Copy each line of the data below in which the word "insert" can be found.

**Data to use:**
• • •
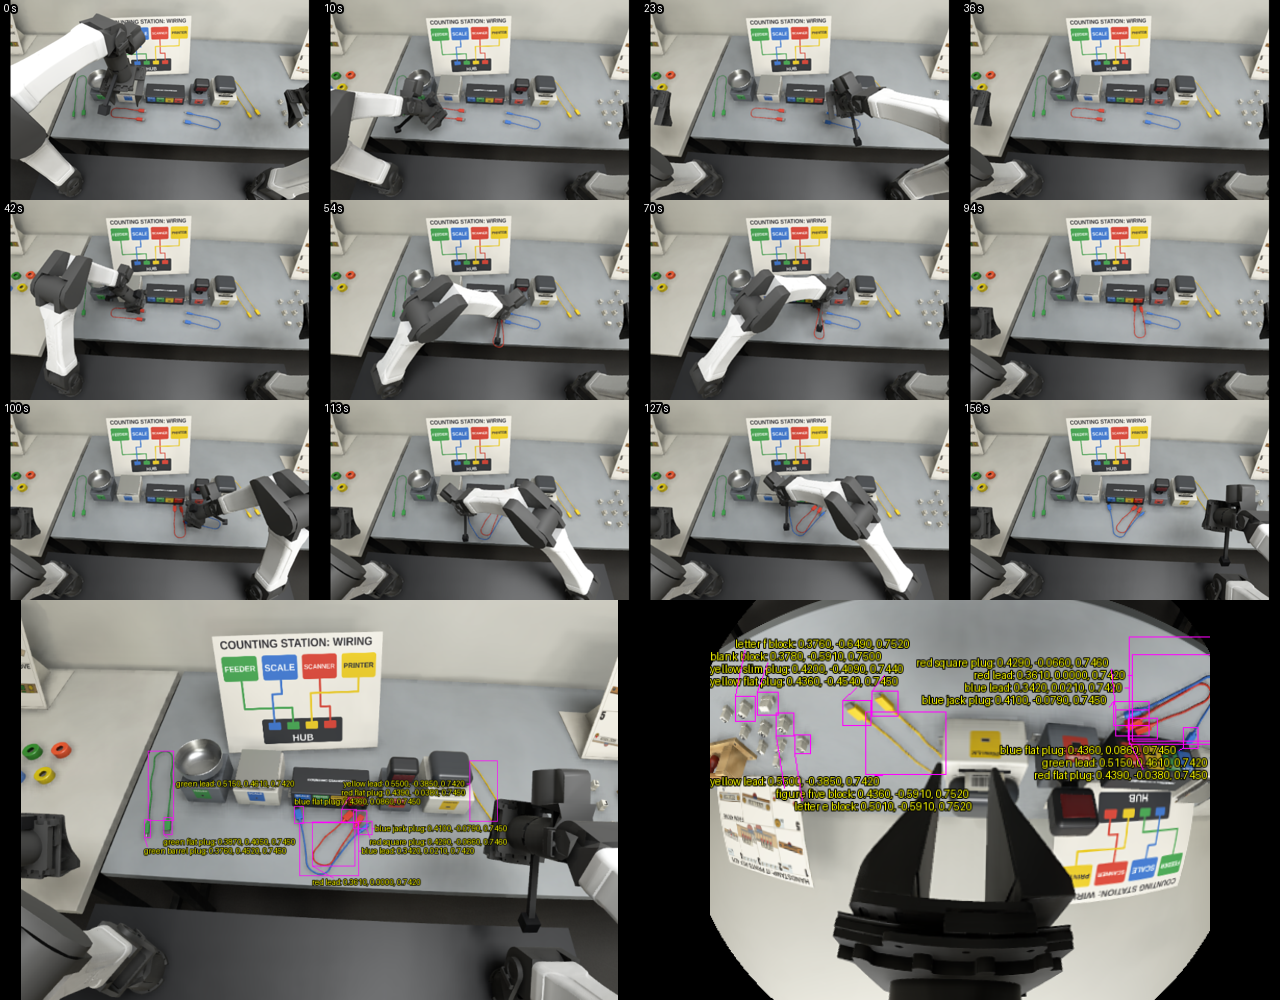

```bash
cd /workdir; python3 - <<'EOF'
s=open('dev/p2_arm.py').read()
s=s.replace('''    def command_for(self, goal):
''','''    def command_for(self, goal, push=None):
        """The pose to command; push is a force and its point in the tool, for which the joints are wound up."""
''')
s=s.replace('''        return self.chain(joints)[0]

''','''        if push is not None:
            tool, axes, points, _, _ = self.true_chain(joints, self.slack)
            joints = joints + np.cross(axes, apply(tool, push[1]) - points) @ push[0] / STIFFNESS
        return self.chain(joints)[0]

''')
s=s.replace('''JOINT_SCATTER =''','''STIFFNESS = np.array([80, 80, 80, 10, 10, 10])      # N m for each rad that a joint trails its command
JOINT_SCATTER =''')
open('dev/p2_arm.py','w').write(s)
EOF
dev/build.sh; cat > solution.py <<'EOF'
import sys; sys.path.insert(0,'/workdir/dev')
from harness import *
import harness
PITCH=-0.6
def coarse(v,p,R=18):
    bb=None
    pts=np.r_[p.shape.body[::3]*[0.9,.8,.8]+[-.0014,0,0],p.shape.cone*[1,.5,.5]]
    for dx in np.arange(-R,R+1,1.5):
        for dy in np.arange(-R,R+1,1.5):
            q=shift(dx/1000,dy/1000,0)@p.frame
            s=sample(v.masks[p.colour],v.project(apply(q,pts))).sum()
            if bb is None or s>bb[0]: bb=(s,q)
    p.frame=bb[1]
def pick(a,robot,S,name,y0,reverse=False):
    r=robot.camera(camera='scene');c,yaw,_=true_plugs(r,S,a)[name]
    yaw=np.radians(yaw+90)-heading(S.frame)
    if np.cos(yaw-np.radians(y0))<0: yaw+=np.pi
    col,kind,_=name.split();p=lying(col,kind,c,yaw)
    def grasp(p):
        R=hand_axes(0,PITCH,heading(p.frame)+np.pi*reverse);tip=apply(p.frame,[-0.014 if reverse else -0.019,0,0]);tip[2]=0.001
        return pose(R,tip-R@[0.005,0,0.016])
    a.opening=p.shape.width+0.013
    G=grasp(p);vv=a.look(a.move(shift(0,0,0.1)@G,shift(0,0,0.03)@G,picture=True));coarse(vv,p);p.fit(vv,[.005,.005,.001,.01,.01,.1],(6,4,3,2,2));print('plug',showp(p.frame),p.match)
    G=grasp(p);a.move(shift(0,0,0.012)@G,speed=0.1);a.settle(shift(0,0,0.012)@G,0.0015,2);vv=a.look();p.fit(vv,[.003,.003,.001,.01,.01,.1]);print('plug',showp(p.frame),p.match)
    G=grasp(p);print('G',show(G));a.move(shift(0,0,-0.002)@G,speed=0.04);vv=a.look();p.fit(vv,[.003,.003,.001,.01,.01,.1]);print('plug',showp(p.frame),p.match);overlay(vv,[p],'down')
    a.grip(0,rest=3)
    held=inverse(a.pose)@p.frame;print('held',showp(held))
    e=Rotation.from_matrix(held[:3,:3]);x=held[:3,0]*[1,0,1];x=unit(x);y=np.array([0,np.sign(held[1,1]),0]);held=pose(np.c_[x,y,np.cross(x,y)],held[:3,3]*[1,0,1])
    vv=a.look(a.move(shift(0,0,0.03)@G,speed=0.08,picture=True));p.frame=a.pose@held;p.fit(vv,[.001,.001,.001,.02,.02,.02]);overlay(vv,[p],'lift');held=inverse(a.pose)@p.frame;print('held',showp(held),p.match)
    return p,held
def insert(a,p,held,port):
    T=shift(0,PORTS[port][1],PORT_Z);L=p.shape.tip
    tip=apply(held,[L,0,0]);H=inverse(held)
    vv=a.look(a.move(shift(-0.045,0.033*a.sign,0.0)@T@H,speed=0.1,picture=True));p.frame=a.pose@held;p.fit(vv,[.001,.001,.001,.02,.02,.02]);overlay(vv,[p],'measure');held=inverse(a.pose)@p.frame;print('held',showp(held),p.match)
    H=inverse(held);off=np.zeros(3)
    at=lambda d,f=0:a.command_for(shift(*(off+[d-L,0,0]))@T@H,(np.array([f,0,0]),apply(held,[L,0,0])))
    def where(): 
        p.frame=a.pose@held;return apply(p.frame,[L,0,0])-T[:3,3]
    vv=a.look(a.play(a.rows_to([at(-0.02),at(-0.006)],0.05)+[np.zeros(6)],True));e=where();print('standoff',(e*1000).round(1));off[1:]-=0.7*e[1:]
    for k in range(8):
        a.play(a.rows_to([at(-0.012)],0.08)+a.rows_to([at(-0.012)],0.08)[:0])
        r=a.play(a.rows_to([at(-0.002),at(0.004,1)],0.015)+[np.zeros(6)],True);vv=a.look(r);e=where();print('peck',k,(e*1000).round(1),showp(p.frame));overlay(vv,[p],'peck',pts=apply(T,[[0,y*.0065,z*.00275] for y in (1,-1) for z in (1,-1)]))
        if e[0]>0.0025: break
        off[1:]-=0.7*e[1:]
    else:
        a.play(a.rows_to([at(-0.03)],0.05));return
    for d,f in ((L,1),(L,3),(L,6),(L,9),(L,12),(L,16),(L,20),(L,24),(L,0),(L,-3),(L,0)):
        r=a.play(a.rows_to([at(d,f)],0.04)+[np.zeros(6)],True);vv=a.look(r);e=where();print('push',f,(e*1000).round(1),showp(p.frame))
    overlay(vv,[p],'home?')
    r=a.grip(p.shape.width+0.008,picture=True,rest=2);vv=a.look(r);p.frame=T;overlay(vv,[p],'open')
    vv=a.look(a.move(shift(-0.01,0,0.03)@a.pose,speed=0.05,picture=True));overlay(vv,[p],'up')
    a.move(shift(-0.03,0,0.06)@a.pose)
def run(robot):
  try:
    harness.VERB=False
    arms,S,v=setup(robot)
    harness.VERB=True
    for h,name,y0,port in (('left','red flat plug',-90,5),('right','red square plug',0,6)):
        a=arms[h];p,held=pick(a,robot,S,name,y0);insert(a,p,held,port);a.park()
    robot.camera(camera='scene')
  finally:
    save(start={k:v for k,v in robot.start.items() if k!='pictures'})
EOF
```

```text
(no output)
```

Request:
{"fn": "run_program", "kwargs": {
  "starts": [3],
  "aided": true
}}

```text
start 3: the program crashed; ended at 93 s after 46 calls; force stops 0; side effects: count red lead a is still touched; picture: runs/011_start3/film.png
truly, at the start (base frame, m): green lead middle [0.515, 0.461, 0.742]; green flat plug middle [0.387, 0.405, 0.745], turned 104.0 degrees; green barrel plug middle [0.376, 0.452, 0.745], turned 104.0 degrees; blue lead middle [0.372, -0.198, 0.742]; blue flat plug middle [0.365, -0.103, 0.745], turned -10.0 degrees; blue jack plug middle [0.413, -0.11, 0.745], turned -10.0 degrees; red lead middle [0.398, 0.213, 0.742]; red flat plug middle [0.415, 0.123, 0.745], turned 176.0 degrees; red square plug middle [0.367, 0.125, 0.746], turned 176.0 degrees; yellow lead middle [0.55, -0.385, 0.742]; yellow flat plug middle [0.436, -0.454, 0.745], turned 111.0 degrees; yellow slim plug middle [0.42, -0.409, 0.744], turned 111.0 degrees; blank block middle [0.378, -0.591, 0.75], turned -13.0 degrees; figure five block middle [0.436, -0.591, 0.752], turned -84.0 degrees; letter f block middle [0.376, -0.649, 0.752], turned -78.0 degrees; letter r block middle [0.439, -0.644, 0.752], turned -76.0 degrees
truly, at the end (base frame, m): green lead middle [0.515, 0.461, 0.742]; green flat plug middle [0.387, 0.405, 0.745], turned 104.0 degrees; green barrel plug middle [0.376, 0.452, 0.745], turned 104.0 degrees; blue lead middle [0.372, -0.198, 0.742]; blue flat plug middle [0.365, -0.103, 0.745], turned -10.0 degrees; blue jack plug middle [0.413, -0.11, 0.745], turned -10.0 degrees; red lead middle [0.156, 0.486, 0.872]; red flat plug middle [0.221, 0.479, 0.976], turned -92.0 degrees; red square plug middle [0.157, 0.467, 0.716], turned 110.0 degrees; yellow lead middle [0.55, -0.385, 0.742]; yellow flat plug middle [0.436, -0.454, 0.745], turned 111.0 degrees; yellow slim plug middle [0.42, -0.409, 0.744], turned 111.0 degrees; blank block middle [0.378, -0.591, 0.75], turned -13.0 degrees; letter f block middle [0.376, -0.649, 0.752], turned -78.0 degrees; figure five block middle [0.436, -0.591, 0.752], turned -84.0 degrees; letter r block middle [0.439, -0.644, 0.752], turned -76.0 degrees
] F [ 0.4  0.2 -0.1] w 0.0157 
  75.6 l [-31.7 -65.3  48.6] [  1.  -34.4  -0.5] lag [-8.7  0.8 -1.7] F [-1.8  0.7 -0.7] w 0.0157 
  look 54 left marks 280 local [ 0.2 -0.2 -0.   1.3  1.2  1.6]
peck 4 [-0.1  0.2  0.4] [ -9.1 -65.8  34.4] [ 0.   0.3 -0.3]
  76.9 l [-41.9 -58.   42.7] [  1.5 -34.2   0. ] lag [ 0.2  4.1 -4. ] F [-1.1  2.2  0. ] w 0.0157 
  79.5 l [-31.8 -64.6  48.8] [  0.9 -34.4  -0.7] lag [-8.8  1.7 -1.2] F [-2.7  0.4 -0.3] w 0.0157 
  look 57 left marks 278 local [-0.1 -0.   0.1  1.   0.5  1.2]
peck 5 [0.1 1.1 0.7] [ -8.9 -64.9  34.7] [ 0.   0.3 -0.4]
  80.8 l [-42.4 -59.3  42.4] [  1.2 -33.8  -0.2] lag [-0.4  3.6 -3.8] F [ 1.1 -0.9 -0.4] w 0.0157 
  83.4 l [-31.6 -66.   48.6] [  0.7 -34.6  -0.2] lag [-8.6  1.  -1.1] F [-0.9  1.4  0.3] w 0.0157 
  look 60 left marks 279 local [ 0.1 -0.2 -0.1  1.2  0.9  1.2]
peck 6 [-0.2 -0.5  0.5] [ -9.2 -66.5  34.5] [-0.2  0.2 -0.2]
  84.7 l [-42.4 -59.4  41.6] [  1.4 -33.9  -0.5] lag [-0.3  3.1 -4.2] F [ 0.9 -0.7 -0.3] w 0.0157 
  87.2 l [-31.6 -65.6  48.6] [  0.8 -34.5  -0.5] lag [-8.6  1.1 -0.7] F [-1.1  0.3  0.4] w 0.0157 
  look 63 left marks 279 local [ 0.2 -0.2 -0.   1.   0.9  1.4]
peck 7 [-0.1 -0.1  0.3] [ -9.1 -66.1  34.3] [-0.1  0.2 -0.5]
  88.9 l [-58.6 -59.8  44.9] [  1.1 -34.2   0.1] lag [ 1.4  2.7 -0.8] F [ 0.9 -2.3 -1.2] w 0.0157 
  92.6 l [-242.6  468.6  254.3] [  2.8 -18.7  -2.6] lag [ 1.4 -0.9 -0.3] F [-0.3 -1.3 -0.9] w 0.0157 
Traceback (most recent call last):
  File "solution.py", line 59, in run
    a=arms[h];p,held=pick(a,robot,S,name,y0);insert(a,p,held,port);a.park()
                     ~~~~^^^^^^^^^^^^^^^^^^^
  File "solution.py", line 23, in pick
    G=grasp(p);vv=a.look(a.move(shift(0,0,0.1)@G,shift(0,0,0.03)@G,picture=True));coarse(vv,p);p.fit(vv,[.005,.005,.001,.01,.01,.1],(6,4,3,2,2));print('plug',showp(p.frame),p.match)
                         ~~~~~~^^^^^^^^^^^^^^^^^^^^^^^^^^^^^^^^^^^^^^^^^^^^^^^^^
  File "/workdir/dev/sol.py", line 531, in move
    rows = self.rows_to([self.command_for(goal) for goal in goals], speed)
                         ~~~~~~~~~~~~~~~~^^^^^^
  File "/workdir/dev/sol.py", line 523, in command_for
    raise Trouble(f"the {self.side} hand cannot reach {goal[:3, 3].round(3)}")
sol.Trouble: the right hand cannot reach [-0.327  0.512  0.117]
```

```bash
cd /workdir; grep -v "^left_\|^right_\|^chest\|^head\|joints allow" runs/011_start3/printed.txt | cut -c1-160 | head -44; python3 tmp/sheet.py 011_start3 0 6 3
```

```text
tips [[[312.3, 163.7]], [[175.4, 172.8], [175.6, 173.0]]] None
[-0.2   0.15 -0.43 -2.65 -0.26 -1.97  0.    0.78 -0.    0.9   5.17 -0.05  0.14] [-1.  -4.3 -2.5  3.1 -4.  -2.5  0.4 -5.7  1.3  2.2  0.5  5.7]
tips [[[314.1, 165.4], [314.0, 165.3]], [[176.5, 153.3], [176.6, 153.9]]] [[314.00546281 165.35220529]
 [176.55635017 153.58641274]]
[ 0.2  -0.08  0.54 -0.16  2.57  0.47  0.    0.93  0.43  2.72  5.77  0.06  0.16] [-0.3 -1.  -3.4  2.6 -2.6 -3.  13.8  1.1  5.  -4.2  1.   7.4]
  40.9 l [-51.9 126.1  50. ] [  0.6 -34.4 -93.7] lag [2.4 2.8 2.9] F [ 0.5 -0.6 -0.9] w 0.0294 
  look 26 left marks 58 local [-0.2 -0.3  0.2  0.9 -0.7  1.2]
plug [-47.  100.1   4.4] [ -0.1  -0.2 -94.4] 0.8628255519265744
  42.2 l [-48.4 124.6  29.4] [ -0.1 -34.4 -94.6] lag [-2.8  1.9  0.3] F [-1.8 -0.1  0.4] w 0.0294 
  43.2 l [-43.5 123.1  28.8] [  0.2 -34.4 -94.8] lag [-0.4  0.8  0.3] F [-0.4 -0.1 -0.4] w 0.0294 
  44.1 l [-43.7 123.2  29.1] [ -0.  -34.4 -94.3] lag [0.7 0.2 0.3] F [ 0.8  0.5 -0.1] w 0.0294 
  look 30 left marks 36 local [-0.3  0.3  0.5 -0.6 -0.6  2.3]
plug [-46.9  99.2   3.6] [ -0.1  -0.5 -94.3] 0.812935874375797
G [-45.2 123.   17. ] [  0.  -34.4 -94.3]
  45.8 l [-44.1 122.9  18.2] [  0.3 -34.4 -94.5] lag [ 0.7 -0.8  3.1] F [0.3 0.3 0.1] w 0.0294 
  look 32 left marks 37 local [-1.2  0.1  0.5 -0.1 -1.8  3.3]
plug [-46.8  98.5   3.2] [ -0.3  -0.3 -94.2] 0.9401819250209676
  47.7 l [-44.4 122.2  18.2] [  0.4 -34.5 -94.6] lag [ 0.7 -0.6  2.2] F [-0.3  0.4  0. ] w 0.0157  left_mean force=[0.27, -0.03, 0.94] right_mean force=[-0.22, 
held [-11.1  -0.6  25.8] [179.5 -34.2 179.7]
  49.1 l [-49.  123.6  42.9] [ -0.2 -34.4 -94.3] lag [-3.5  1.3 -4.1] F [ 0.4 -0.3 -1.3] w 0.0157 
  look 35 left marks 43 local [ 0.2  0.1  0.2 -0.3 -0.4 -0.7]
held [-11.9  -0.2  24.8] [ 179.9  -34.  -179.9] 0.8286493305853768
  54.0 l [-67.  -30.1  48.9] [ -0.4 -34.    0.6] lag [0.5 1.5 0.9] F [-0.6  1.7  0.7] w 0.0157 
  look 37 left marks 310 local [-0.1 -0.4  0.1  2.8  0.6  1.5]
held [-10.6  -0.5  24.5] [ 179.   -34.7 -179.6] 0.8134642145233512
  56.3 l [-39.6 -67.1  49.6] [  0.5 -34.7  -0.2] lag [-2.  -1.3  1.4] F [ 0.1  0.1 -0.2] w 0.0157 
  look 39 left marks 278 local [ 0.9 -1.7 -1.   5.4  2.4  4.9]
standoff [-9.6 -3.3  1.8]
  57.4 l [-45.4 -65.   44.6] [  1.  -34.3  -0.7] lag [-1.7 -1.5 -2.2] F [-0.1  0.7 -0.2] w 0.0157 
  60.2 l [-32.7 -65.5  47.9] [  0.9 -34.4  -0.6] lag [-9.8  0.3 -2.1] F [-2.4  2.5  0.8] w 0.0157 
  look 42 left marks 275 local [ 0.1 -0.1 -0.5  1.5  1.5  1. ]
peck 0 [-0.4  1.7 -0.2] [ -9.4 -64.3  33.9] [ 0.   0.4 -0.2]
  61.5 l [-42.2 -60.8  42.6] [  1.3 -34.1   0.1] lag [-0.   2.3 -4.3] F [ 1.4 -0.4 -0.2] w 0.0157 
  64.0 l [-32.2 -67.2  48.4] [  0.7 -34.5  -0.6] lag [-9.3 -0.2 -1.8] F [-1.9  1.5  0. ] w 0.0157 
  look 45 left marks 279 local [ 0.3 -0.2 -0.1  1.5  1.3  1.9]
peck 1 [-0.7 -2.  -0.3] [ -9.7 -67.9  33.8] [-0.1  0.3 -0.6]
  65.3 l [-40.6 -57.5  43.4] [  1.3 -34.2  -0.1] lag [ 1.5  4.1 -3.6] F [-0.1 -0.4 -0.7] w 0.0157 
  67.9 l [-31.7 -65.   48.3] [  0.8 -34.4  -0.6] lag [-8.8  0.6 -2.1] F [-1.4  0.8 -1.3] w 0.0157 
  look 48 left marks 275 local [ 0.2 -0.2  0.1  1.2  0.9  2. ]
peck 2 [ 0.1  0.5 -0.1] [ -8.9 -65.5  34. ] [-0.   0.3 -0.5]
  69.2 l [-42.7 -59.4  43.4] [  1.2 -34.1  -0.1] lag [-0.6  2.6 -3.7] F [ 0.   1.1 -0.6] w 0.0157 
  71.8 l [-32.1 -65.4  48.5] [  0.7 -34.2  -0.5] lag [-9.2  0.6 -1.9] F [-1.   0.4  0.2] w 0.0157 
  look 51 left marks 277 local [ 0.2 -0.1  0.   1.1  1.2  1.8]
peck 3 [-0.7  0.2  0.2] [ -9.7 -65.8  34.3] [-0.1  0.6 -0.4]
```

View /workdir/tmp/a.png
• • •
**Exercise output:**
import sys; sys.path.insert(0,'/workdir/dev')
def insert(a,p,held,port):
        a=arms[h];p,held=pick(a,robot,S,name,y0);insert(a,p,held,port);a.park()
    a=arms[h];p,held=pick(a,robot,S,name,y0);insert(a,p,held,port);a.park()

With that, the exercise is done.